Medical record under GDPR
Since 25 May 2018, the right to be forgotten gdpr (GDPR) has been in force for the entire European Union. This law regulates how companies and organizations process your personal data and replaces the Personal Data Protection Act (WFP).
The GDPR strengthens privacy rights and creates more obligations for organizations when processing personal data. What does the GDPR mean for the rights surrounding the medical file?
Right of access
The right to access your medical file does not change under the GDPR. As under the Wbp, you as a patient have the right to inspect your medical file. Except for the personal work notes of the healthcare provider.
The doctor may only refuse access if the privacy of someone other than the patient is harmed by inspection. The doctor must then demonstrate that the privacy of the other person in this case outweighs the interests of the patient.
A new feature under the GDPR is that the healthcare provider may in principle no longer charge costs for a copy of the medical file. Only if the patient’s request is ‘unfounded or excessive’ may the healthcare provider charge a reasonable fee. For example, with multiple requests or extra copies. The healthcare provider may also refuse the request. Personal work notes of healthcare providers do not fall within the patient’s right of access.
A new right under the GDPR is the right to data portability. This means that people have the right to take personal data with them to another (care) provider. This partly applies to the medical file. Personal data that a patient provides actively or consciously, falls under the right to data portability.
This also applies to data that the patient provides indirectly through the use of a service or device. Think of data via a pacemaker or blood pressure monitor. But a doctor’s conclusions, diagnoses, suspicions or treatment plans based on that data are not.
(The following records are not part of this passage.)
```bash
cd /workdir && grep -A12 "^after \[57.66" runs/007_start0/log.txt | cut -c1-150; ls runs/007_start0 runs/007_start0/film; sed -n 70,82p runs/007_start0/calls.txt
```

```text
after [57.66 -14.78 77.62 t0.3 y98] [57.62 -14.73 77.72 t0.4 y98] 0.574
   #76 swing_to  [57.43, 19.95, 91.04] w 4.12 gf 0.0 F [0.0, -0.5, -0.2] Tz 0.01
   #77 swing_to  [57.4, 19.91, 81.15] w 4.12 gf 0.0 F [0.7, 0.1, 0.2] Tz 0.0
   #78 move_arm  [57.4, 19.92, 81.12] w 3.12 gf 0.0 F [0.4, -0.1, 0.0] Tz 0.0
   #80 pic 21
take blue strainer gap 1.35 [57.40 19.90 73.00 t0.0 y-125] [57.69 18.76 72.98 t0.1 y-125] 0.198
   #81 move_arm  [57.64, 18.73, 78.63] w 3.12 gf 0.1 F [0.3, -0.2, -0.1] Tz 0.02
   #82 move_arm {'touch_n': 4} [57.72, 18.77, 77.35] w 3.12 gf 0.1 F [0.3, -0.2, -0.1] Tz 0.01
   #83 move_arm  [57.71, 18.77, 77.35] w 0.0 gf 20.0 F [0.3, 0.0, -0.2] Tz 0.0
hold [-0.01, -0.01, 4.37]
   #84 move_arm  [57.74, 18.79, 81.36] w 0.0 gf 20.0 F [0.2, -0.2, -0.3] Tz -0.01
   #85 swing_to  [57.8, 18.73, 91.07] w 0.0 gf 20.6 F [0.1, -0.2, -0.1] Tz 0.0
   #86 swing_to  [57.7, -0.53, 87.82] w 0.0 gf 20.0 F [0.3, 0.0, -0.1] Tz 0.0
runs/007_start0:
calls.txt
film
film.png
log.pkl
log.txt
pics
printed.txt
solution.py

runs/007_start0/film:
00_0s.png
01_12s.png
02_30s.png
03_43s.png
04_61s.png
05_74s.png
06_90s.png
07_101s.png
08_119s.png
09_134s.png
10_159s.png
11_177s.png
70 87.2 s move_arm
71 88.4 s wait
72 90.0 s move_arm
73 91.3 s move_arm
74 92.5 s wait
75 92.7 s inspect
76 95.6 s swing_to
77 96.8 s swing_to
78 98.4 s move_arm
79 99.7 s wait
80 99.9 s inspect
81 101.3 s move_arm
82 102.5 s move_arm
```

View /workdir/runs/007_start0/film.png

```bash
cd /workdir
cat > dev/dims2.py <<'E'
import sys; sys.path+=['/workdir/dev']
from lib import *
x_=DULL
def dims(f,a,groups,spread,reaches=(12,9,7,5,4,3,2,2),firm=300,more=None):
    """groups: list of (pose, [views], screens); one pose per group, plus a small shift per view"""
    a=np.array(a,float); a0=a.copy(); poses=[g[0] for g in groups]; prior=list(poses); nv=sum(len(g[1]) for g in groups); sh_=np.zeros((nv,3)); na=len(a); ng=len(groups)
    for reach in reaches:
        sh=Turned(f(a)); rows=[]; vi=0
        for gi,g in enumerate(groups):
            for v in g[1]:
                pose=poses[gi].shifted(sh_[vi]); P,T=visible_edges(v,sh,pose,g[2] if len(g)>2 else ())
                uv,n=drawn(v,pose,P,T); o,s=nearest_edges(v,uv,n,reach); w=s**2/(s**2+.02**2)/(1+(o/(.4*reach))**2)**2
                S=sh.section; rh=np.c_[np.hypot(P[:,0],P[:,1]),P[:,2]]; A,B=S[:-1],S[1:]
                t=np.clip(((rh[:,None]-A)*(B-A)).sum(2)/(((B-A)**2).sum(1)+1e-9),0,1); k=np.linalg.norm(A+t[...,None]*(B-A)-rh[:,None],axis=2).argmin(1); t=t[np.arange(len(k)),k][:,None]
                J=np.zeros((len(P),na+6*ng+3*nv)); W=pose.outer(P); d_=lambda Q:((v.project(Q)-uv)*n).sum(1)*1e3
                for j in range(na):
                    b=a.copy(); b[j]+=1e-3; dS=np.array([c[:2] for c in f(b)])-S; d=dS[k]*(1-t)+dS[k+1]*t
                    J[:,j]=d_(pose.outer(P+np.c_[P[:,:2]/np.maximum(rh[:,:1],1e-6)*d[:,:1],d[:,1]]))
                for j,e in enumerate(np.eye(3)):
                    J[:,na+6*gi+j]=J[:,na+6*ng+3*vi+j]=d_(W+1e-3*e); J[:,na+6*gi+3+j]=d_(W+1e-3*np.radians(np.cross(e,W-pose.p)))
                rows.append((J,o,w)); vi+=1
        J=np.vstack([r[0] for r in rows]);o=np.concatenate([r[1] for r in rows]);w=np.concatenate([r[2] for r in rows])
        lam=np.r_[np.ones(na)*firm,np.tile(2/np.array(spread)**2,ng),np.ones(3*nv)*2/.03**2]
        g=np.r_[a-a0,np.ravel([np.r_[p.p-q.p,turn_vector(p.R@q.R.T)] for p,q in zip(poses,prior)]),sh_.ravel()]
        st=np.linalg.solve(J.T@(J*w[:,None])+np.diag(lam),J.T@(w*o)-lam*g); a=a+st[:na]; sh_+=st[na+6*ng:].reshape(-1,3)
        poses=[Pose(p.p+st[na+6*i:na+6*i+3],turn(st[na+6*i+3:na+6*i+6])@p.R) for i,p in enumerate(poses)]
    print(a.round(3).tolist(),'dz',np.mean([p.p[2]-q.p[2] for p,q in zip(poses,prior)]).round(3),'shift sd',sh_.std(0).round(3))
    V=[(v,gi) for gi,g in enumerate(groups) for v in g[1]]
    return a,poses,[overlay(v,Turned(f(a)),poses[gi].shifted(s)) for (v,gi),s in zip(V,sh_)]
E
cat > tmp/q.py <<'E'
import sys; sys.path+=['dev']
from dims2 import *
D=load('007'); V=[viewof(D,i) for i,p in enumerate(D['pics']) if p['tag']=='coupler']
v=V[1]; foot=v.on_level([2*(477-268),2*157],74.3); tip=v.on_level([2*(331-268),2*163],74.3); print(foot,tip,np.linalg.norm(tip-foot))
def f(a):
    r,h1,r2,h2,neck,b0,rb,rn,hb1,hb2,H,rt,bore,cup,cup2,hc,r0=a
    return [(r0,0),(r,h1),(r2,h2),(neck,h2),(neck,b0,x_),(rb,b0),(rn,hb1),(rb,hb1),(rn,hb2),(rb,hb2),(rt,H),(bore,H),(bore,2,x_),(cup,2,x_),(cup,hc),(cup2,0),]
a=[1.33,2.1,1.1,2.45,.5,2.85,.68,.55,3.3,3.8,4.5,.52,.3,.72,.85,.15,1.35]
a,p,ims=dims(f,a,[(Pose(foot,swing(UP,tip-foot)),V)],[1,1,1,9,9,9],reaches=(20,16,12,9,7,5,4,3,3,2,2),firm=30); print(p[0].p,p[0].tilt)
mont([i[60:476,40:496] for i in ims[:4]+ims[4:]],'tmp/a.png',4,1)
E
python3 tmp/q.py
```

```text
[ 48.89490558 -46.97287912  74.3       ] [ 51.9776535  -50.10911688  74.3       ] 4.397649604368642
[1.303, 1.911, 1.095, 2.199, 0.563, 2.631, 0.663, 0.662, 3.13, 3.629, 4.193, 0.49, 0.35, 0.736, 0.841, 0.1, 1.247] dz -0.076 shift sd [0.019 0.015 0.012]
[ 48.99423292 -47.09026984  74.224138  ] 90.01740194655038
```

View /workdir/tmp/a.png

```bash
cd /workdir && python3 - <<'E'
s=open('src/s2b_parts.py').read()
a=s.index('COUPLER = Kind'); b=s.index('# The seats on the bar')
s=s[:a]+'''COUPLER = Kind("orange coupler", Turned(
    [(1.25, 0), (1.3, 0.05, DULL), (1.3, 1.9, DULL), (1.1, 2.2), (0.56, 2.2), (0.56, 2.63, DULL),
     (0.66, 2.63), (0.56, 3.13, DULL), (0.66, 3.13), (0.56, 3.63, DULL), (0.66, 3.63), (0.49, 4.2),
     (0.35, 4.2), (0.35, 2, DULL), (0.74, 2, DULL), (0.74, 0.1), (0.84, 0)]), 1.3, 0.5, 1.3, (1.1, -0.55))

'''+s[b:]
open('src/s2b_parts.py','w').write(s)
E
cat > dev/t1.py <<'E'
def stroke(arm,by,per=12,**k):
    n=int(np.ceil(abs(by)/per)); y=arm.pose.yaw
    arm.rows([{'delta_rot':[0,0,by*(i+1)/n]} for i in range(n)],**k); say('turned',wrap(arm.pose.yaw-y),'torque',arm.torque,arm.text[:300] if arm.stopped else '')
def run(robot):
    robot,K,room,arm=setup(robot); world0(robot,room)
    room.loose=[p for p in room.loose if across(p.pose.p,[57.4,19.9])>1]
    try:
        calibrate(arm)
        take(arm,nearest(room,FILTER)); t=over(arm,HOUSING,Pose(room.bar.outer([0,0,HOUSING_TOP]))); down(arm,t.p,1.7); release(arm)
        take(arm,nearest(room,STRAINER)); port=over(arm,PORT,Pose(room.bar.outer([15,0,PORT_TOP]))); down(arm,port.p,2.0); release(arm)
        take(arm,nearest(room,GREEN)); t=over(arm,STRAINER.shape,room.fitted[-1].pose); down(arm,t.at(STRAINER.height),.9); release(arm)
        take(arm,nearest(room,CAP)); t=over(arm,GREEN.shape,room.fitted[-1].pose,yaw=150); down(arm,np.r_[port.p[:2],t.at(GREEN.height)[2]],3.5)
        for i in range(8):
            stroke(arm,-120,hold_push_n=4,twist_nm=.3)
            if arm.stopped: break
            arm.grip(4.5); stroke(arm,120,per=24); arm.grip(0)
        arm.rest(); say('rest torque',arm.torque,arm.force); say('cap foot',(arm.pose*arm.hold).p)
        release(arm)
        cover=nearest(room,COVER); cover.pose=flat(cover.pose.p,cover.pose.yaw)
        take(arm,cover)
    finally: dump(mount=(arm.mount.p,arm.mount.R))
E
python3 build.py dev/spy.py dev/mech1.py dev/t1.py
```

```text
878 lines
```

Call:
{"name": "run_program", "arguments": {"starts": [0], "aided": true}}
Also read: right to be forgotten process
Another new right under the GDPR is the right to be forgotten. This is the right to be forgotten. The GDPR provides scope for national legislation in this regard. As a result, the right to be forgotten does not, in principle, apply to medical records.
In the Netherlands, the Medical Treatment Agreement Act (Igbo) applies, which shows that a medical file must be kept for 20 years. As mentioned, you may ask the healthcare provider to destroy your data earlier. He must listen to this, unless there are rules (as mentioned earlier) that stipulate that the data must be kept.
What is in a medical record?
According to the KNMG (Royal Dutch Society for the Promotion of Medicine) the following health information should in any case be included in a medical file:
- Information about the medical treatments.
- Important data for the continuity of care.
- Personal data.
- Written advance directives.
A medical file does not belong to anyone, but the doctor is the administrator. In principle, relatives have no right to inspect the file of a deceased. Medical professional secrecy also applies after death. But in practice, the doctor often gives permission to a bereaved person who had a good relationship with the deceased.
In addition to prescription medicines, the use of over-the-counter medicines must also be included in the medical file. These are medicines that can be obtained without a prescription. Doctors and pharmacies should regularly ask about this. But it is also wise to pass on the medication yourself. This is important, because a medicine can, for example, work less well if you also take other substances.
- Information from the KNMG about the medical file (professional secrecy) .
Services of the Consumers’ Association
We offer the following services to help with almost all consumer problems. In the case of complaints about the right to inspect a medical file, the assistance required may be slightly different.